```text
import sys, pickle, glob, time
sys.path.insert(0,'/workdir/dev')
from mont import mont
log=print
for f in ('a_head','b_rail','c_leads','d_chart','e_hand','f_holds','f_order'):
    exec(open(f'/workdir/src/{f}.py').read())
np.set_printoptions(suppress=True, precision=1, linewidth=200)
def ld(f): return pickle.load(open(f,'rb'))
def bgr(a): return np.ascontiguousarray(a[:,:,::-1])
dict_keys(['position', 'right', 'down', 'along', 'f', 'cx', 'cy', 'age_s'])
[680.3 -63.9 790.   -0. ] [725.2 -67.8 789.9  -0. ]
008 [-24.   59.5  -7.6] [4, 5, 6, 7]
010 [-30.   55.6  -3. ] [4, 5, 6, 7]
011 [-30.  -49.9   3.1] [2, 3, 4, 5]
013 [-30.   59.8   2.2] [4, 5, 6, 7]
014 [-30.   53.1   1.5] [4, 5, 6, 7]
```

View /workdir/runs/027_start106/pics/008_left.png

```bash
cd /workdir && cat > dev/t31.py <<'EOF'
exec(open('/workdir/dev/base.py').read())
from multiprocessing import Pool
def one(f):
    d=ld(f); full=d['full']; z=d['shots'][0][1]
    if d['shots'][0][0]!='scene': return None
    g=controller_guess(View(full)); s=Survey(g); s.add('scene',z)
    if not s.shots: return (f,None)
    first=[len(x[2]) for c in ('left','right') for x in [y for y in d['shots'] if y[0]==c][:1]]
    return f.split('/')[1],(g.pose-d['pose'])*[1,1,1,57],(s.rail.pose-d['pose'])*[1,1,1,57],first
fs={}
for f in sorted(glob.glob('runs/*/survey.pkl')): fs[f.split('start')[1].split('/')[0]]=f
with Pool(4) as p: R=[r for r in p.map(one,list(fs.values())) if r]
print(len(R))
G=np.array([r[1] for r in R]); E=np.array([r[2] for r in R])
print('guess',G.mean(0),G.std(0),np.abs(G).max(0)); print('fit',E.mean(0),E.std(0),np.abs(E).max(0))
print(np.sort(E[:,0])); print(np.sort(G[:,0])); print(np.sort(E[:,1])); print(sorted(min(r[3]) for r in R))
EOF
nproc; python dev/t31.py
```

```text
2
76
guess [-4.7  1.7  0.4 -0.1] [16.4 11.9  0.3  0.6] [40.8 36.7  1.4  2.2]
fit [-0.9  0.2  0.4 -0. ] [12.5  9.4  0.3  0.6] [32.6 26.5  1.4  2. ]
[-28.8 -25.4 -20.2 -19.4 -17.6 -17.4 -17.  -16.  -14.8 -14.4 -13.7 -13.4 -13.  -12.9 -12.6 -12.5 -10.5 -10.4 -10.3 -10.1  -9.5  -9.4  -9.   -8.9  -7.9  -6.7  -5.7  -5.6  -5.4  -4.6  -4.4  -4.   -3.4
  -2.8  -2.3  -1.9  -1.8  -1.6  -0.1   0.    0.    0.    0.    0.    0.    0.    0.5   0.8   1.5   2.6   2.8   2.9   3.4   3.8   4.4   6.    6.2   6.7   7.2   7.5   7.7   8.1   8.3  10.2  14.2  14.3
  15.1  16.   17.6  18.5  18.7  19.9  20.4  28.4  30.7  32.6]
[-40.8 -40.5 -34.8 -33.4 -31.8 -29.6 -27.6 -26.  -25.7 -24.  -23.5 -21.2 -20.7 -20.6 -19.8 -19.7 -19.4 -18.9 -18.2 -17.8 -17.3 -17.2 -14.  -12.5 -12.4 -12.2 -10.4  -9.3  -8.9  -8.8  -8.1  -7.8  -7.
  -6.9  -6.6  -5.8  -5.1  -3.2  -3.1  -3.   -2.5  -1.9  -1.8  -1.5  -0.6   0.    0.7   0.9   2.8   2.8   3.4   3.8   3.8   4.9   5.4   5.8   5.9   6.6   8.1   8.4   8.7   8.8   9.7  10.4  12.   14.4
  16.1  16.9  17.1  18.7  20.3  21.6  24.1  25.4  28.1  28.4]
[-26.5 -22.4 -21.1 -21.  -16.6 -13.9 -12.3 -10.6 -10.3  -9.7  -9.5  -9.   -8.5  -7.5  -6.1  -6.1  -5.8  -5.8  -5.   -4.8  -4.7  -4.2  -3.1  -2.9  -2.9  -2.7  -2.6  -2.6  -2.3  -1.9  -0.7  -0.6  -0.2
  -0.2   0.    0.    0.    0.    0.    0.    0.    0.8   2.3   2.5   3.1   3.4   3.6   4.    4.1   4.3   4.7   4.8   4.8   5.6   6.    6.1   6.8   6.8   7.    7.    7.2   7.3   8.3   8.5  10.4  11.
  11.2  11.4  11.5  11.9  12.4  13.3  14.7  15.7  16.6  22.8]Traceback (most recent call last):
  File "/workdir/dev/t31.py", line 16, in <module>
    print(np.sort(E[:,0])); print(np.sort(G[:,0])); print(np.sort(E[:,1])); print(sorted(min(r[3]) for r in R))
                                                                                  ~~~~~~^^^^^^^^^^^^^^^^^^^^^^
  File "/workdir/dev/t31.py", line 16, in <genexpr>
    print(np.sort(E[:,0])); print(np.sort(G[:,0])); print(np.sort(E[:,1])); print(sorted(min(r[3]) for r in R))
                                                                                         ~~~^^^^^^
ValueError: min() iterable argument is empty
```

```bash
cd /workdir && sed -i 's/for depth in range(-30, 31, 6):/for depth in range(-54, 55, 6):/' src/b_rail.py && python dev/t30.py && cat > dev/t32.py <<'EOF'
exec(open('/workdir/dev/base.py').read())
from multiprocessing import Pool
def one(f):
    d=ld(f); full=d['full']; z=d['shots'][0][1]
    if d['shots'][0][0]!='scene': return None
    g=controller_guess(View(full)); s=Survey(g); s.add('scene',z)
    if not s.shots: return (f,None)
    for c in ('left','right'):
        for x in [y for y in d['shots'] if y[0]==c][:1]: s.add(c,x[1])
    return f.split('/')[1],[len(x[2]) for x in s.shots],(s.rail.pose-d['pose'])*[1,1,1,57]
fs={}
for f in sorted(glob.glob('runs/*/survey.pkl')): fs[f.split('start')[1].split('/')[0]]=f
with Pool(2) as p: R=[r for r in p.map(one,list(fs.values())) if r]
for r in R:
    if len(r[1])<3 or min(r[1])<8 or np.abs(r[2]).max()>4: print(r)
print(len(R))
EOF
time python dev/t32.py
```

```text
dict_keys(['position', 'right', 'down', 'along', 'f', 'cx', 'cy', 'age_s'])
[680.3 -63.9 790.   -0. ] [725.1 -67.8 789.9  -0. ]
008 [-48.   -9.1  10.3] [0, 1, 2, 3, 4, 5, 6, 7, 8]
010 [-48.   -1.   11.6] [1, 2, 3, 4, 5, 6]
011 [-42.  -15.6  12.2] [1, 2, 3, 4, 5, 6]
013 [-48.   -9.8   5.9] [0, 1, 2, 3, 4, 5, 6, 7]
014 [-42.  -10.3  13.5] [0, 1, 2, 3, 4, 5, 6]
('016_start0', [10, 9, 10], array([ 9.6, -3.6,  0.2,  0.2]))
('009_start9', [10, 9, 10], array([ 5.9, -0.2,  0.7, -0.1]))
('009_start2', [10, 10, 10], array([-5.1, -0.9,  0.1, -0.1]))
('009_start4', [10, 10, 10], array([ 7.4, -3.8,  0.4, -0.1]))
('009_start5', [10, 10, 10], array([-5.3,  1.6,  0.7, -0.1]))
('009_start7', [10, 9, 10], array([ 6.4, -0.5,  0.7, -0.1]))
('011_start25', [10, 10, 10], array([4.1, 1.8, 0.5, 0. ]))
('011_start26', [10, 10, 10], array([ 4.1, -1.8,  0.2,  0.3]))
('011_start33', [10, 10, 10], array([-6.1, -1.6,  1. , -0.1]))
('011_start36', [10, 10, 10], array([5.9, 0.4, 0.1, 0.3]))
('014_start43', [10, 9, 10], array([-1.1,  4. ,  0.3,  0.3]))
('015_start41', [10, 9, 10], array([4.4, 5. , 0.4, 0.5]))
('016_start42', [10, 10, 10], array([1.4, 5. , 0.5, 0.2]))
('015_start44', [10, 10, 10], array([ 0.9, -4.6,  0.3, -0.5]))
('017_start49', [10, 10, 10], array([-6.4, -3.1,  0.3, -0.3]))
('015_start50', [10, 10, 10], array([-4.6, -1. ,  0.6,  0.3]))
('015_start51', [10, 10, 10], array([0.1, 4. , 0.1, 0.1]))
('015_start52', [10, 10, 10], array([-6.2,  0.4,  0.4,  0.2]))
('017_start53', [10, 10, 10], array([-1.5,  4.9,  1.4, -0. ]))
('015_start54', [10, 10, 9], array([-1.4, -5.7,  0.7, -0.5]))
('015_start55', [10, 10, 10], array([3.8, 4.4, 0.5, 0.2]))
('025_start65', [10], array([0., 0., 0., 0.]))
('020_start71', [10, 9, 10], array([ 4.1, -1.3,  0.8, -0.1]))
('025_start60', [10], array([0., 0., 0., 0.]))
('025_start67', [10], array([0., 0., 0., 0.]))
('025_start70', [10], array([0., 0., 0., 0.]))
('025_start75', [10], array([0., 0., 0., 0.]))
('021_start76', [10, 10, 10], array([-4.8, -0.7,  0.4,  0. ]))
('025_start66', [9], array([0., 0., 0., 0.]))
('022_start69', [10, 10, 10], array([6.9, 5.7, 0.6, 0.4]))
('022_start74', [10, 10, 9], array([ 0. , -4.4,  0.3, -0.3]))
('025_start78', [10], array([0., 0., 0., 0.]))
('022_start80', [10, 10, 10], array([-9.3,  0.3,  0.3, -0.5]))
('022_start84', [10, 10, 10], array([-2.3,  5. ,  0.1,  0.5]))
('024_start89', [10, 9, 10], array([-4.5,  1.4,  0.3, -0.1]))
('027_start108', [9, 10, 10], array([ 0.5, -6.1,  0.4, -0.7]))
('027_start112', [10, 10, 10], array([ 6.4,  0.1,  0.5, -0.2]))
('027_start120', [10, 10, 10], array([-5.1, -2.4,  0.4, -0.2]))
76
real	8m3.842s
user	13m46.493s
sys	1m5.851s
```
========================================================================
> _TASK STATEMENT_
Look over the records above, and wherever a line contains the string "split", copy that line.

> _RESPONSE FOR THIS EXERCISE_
    return f.split('/')[1],(g.pose-d['pose'])*[1,1,1,57],(s.rail.pose-d['pose'])*[1,1,1,57],first
for f in sorted(glob.glob('runs/*/survey.pkl')): fs[f.split('start')[1].split('/')[0]]=f
    return f.split('/')[1],[len(x[2]) for x in s.shots],(s.rail.pose-d['pose'])*[1,1,1,57]
for f in sorted(glob.glob('runs/*/survey.pkl')): fs[f.split('start')[1].split('/')[0]]=f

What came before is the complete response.